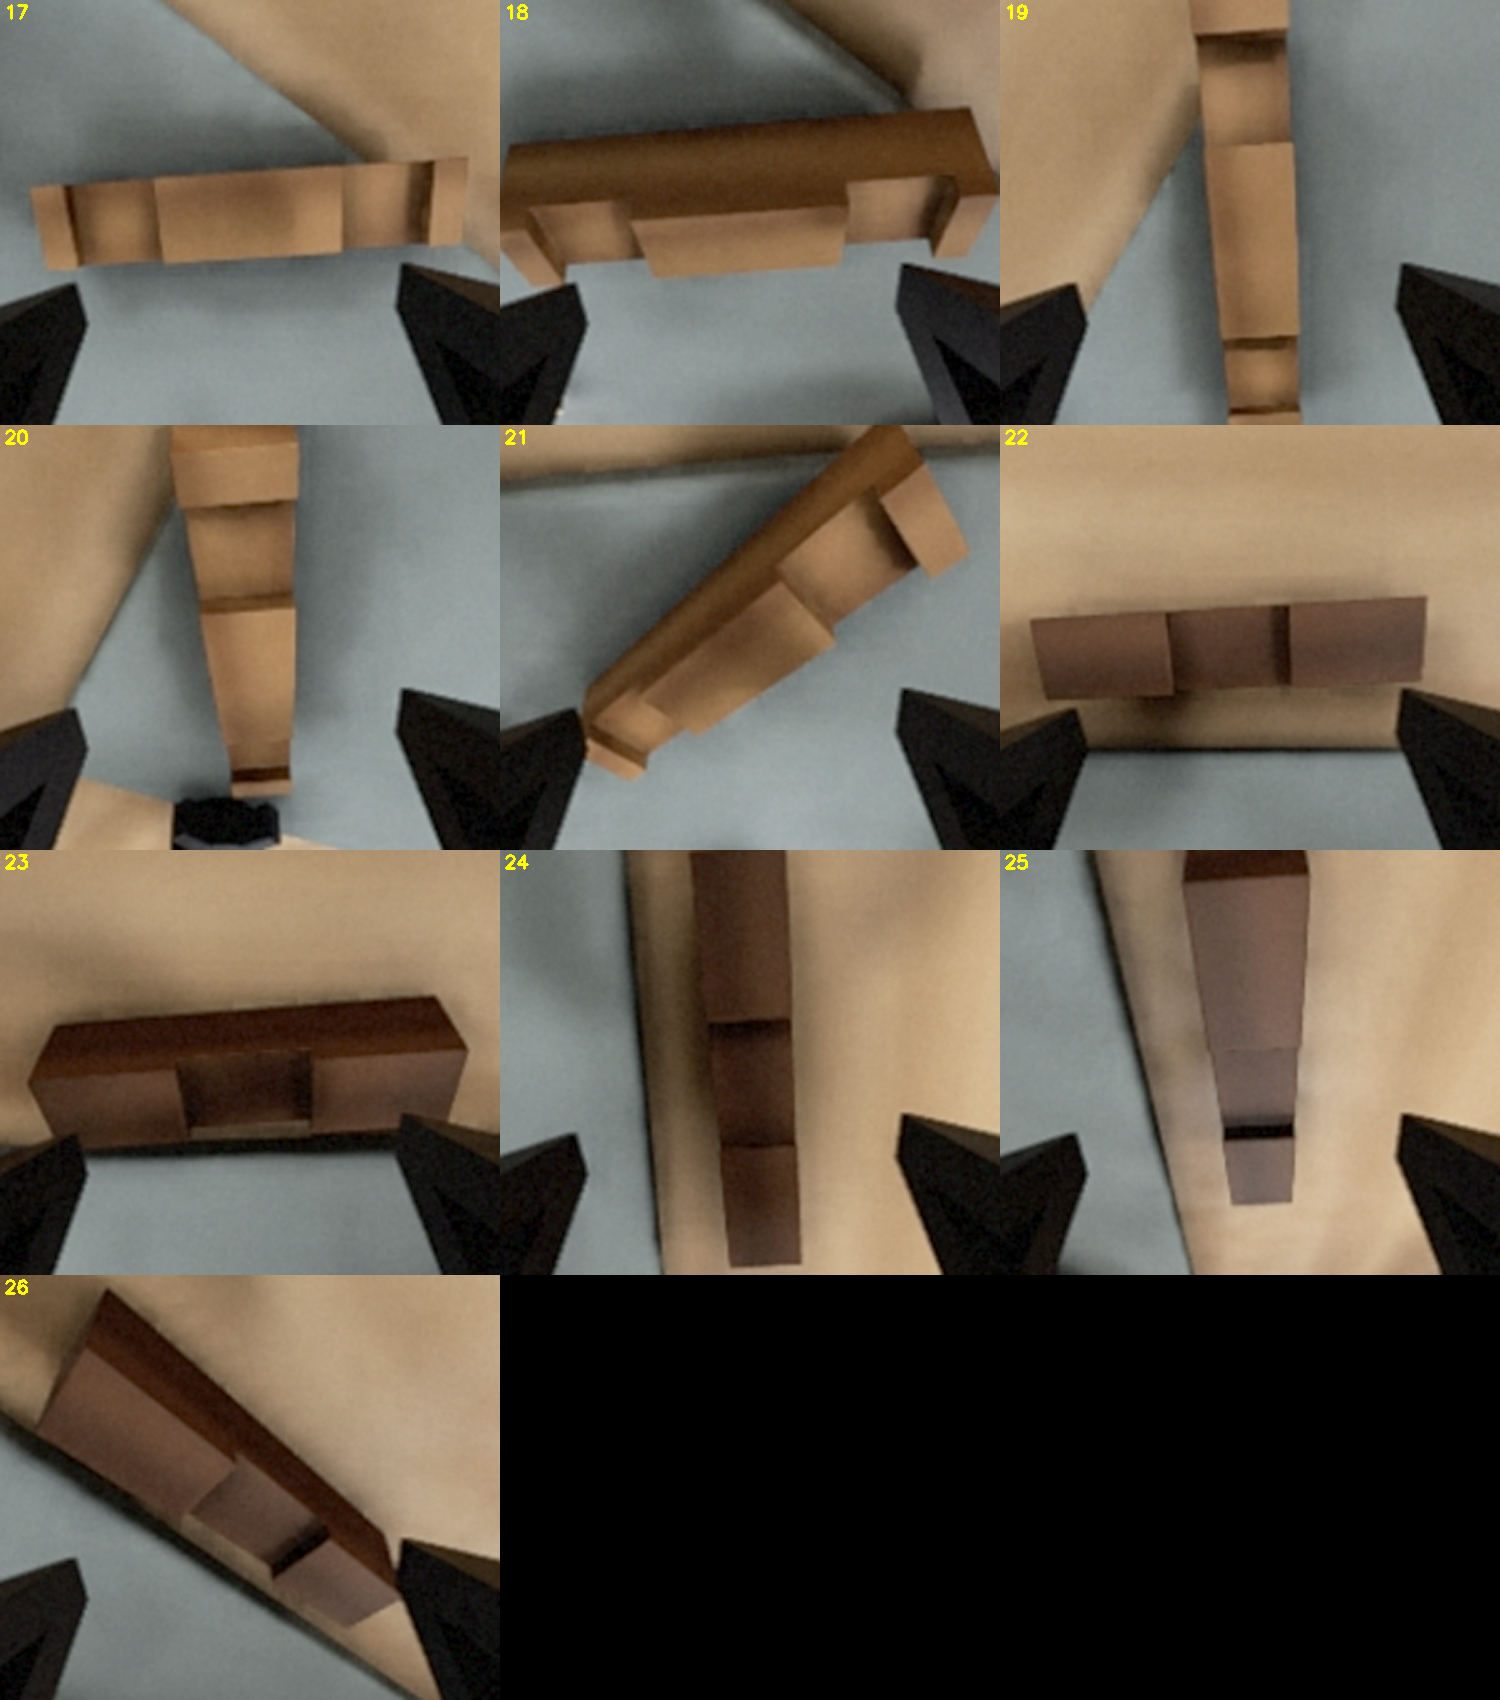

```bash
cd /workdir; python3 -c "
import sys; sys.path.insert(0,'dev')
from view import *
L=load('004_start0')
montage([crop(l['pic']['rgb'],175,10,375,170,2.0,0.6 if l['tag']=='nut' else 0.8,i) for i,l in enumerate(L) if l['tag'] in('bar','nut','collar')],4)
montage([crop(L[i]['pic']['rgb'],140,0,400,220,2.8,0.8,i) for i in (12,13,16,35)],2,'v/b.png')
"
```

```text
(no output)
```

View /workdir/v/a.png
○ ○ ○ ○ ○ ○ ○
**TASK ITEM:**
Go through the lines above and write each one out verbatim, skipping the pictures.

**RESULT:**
```bash
cd /workdir; python3 -c "
import sys; sys.path.insert(0,'dev')
from view import *
L=load('004_start0')
montage([crop(l['pic']['rgb'],175,10,375,170,2.0,0.6 if l['tag']=='nut' else 0.8,i) for i,l in enumerate(L) if l['tag'] in('bar','nut','collar')],4)
montage([crop(L[i]['pic']['rgb'],140,0,400,220,2.8,0.8,i) for i in (12,13,16,35)],2,'v/b.png')
"
```

```text
(no output)
```

View /workdir/v/a.png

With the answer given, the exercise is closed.